Unique values - helpful in order to get a non-equity indicative?

Similar mechanisms would be used to get those unique values. For example, by removing the duplicates from the reverseMap :

for (Integer i: listDuplicates)
    reverseMap.remove(i);

Now the reverseMap only contains unique values. reverseMap.size() = 11

   KEY                     VALUE
   1                       welcome
   3                       what
   6                       doing
   9                       I
   10                      was
   12                      before
   15                      dumb

In order to get the unique words:

reverseMap.values() = {welcome,what,doing,I,was,before,dumb}

If you need to know which unique words are from which document, you could use the reverseMap (as the Lists may be altered after you execute methods such as retainAll on them):

  • Count the number of words from the 1st document. This time, 7.
  • If the key of the reverseMap is <=7, that unique word comes from the 1st document. {welcome,what,doing}
  • If the key is >7, that unique word comes from the 2nd document. {I,was,before,dumb}

The uniqueness factor could also be another indicative, this way, a negative one (as we are searching for similarities here). Still could be really helpful.
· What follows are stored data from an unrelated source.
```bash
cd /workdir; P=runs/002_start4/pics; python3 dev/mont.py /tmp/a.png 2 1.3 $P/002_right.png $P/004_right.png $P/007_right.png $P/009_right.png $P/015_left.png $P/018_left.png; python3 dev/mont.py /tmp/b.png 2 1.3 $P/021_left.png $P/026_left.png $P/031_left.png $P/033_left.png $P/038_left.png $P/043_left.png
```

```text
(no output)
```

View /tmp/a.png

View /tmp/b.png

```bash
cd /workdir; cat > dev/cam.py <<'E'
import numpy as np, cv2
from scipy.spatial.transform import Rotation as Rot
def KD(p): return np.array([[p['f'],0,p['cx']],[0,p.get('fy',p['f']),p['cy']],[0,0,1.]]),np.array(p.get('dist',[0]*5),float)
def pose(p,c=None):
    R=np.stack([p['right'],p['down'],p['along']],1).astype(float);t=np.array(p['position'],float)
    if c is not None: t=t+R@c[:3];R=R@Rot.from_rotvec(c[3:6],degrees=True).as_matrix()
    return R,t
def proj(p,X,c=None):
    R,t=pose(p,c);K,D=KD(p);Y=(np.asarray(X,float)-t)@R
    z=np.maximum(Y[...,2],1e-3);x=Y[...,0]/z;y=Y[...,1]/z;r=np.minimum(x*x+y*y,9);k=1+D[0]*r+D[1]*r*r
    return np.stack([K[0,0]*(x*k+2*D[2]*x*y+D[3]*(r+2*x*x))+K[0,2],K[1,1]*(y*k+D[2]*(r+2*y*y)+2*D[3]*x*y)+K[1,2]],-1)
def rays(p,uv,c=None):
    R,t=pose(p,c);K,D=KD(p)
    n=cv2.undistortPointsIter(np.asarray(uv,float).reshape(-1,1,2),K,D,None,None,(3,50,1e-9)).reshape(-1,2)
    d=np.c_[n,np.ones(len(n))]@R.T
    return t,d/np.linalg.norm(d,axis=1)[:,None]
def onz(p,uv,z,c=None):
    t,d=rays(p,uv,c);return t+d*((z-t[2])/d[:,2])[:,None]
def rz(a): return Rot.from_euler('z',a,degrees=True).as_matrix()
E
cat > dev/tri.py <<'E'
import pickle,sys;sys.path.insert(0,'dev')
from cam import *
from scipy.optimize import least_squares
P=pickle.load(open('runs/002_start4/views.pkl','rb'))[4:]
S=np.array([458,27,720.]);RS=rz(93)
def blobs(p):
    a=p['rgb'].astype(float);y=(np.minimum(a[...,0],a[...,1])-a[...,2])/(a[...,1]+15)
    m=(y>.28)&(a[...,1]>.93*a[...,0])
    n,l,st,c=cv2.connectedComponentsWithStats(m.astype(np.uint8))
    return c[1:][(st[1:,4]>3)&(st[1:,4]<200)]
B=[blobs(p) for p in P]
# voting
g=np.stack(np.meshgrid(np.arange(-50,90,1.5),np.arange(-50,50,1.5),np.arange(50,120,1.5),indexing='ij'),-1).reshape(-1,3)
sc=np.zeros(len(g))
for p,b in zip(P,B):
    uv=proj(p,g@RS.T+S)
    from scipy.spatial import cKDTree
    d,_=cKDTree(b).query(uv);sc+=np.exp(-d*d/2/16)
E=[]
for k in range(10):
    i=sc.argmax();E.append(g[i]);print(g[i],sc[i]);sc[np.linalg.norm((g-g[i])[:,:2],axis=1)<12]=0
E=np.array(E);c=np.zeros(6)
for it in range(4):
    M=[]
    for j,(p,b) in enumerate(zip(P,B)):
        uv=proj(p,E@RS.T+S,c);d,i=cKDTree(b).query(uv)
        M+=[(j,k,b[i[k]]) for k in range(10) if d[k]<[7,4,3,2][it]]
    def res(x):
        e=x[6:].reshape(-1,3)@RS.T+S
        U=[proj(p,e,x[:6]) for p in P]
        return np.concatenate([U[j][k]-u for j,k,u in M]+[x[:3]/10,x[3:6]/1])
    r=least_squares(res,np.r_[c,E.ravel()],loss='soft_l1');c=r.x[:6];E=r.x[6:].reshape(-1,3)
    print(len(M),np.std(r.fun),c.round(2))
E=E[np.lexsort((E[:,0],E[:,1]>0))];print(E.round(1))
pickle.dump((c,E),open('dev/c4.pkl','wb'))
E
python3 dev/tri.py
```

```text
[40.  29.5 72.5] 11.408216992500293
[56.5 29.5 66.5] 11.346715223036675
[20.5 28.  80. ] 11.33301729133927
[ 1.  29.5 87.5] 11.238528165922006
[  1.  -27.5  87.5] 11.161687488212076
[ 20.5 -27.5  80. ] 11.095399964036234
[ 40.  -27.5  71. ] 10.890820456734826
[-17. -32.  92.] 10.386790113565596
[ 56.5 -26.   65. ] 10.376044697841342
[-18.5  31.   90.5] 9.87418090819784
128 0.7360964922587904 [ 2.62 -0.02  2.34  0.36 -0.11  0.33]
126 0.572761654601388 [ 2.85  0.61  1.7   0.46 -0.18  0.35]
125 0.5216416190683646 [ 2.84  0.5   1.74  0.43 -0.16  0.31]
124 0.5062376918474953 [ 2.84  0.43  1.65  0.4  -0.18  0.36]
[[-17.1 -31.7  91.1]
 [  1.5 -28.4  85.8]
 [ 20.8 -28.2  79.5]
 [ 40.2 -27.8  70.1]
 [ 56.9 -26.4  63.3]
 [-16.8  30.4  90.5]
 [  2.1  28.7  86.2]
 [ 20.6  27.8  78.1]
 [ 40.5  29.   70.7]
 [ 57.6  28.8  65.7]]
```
equals and hashCode - avoid

As the hashcode() method for Strings won't return the same value for two same words (only for two same String Object references), wouldn't work here. String.equals() method works by comparing the chars (also checks for the length, as you do manually) which would be total overkill if used for big documents:

public boolean equals(Object anObject) {  
      if (this == anObject) {  
          return true;  
      }  
      if (anObject instanceof String) {  
          String anotherString = (String) anObject;  
          int n = value.length;  
          if (n == anotherString.value.length) {  
              char v1[] = value;  
              char v2[] = anotherString.value;  
              int i = 0;  
              while (n-- != 0) {  
                  if (v1[i] != v2[i])  
                          return false;  
                  i++;  
              }  
              return true;  
          }  
      }  
      return false;  
  }  

My oppinion is to avoid this as much as possible, specially hashCode() should never be used, as:

String one = "hello";
String two = "hello"; 

one.hashCode() != two.hashCode()

There's an exception to this, but only when the compiler interns strings; Once you load thousands of them, that won't ever again be used by the compiler. In those rare cases where both String Objects reference the same cached memory address, this will also be true:

one.hashCode() == two.hashCode() --> true
one == two --> true

But those are really unusual exceptions, and once string internship doesn't kick, those hashCodes won't be equal and the operator == to compare Strings will return false even if the Strings hold the same value (as usual, because it works comparing their memory addresses).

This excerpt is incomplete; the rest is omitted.